I received a reply from the editorial board of the Virtual Museum of the Armenian Diaspora regarding my critique entitled “Diaspora Ministry’s Much Heralded Virtual Museum is a Virtual Embarrassment” that appeared in the March 15 edition of Hetq.
Here’s my translation of their response:
Thanks for following the activities of the Ministry of the Diaspora and for visiting the newly launched Virtual Museum. We value each observation, opinion and constructive critique that leads to perfecting that which exists.
As to the possible inaccuracies and inadequacies in the site, we wish to stress that work is being carried out on a daily basis. We will correct each and every inaccuracy therein and improve the translation and technical capabilities. But we need time and assistance to accomplish all this. We are ready to collaborate with all who desire to work on a joint basis and can send us specific suggestions and observations.
We are certain that each project undertaken will succeed with a correct synthesis of efforts.
I am truly at a loss as to where to begin?
In essence, the Diaspora Ministry can only offer a feeble justification for their wholly inadequate effort – a project that can now be accessed by thousands via the internet.
I repeat, the Virtual Museum is indeed a “Virtual Embarrassment” that never should have been launched in its present form.
By the way, in their reply, the editorial board used the word “confusion” (shpotutyun) when translating “embarrassment”. Says quite a lot, no?
If this site is a work in progress, which even the editorial board acknowledges is riddled with inaccuracies, poor language and other thematic deficiencies, then why in God’s name did they put it on the world-wide web in the first place?
It is not merely a question of haphazard unprofessional planning and execution, but a lack of any clearly defined goal. There are countless other sites out there dealing with various aspects of the Diaspora – its history, cultural legacy, origins – that are of better quality and scope.
One would have expected the Diaspora Ministry, an arm of the RA government, to have tackled such a monumental task with a higher degree of accountability and understanding.
Armenians aren’t the only ones that will be visiting this site. We might excuse its serious shortcomings as yet another example of “business as usual”, a project of show more than substance.
I will not go into detail regarding the unacceptable translation, lack of a cohesive thematic thread regarding the Diaspora, its historical underpinnings, relations/symbiosis with the homeland, etc.
Such an analysis would require an exhaustive review regarding the purpose of such a site in the first place. Does it merely wish to serve as a compendium of dry facts and figures or does it aspire to something greater?
Suffice it to say that there is no mention, even in passing, of the Great Repatriation of the Diaspora in the 1940s, the national reawakening and liberation struggle in the Ottoman Empire of the 19th and 20th centuries, the political upheavals that shook Middle East Armenian communities in the post WWII decades, Diaspora-Armenia relations during the Soviet era…
These and other developments shaped and continue to shape the myriad diaspora realities and identities that exist today.

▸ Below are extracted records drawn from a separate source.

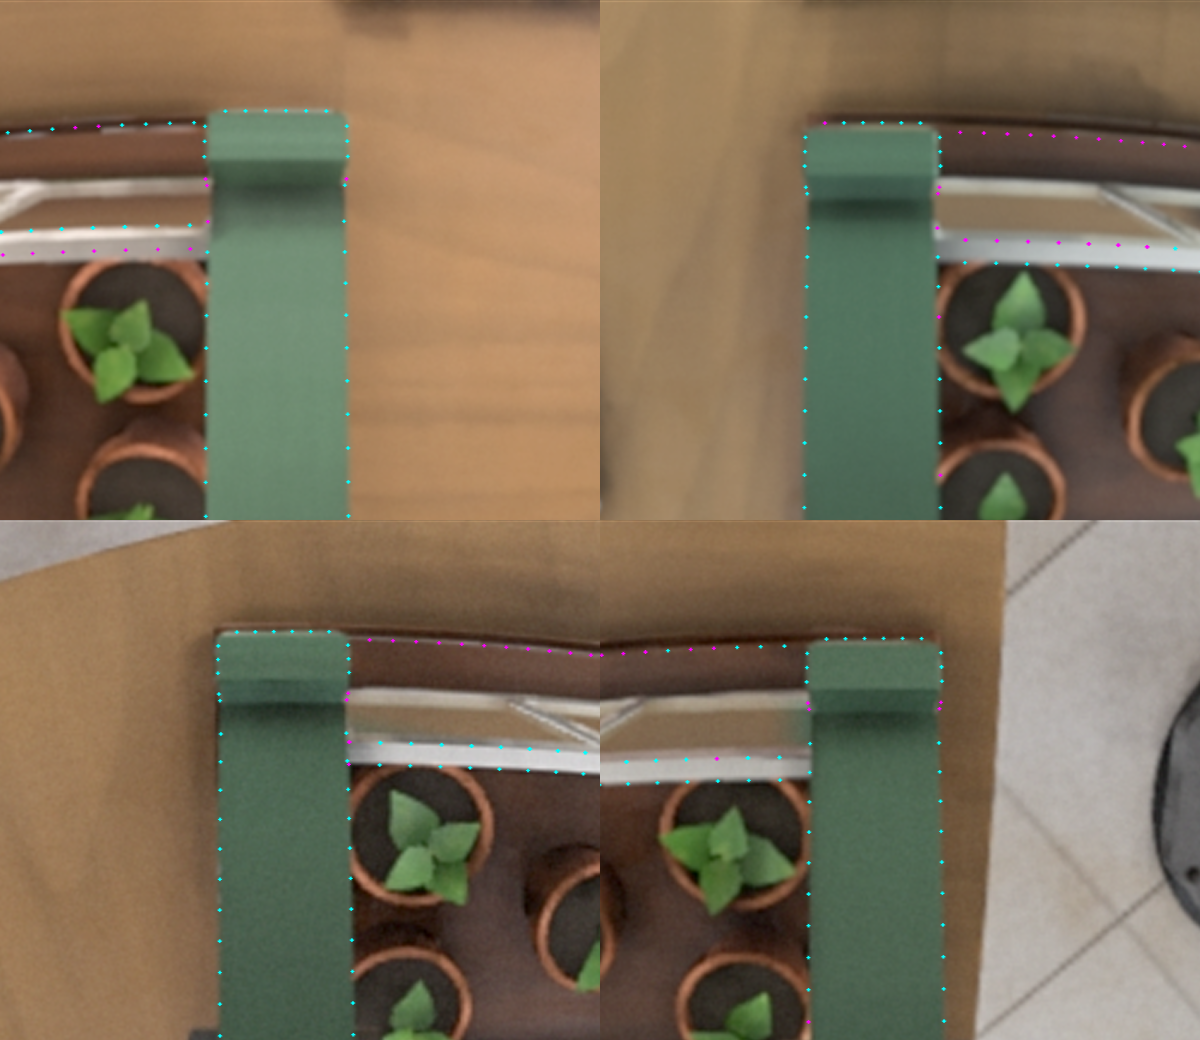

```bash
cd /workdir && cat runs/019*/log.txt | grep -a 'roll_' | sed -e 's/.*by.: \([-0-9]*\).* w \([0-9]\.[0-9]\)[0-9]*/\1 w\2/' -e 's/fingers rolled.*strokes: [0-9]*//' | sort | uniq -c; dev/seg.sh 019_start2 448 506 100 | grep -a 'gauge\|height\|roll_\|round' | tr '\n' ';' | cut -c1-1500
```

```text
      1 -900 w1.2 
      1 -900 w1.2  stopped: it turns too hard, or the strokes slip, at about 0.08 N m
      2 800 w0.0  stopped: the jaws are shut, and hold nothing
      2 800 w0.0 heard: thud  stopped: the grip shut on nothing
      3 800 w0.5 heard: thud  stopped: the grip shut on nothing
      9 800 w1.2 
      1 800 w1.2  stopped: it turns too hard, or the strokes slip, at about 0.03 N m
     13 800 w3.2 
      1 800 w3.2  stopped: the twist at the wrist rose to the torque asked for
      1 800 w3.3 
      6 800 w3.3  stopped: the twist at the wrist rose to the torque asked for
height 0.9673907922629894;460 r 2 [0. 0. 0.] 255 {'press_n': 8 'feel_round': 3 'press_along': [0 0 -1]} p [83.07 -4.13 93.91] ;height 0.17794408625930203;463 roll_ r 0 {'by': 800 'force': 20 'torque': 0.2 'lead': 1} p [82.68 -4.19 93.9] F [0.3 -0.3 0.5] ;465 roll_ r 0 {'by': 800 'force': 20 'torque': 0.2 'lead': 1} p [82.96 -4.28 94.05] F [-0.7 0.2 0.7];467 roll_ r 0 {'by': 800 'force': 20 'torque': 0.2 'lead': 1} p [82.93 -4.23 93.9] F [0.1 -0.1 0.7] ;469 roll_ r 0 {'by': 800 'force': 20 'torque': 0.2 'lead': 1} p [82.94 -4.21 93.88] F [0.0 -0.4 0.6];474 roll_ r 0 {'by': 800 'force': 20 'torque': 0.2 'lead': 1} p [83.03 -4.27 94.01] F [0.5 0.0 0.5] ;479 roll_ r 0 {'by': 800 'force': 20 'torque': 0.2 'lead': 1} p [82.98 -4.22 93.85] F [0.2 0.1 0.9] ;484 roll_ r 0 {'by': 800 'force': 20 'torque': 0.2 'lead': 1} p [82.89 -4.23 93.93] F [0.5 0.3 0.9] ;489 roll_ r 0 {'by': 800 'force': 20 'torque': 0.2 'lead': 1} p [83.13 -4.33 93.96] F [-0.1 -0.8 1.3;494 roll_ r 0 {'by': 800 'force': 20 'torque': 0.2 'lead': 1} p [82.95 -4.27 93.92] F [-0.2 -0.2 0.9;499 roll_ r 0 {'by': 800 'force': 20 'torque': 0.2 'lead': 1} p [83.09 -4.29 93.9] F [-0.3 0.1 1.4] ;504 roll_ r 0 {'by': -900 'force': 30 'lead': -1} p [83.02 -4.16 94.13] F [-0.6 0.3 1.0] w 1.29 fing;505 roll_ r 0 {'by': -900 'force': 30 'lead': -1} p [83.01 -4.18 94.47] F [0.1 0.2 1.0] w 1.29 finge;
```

Evidently, the Diaspora Ministry and the Virtual Museum board are ill-equipped to broach these issues. If this is the case, then it would have been prudent not to attempt such a grandiose project from the outset.
If I may be so bold to ask – who sits on this editorial board, what are their credentials and whom, from the outside, did they sit down with for advice and overall conceptual planning.
The Ministry cannot escape accountability by saying “this is what we’ve done, good or bad” and then solicit assistance from experts and the community at large. It’s not how things are done on this scale.
Didn’t the editorial board realize that their “in-house” resources were not up to the task at hand?
The Diaspora Minister greets visitors to the site by noting: “Today, in honour of 20th anniversary of the Armenian Republic, we have created the Virtual Museum of Armenian Diaspora web-site.”
We can and must do better not only to honor this glorious anniversary but to honor the road we have travelled and survived as a nation to reach this point.
I agree with the Minister’s words that “that unity is a guarantee of power and progress”. But this must be crystallized with a unity of purpose and vision.
On the eve of the 100th anniversary of the 1915 Armenian Genocide, I pray and hope that the RA government will adopt a much more fastidious, comprehensive and creative approach to public relations and perceptions.
Rest assured that there are many in Armenia and the Diaspora ready and willing to contribute to this vital effort.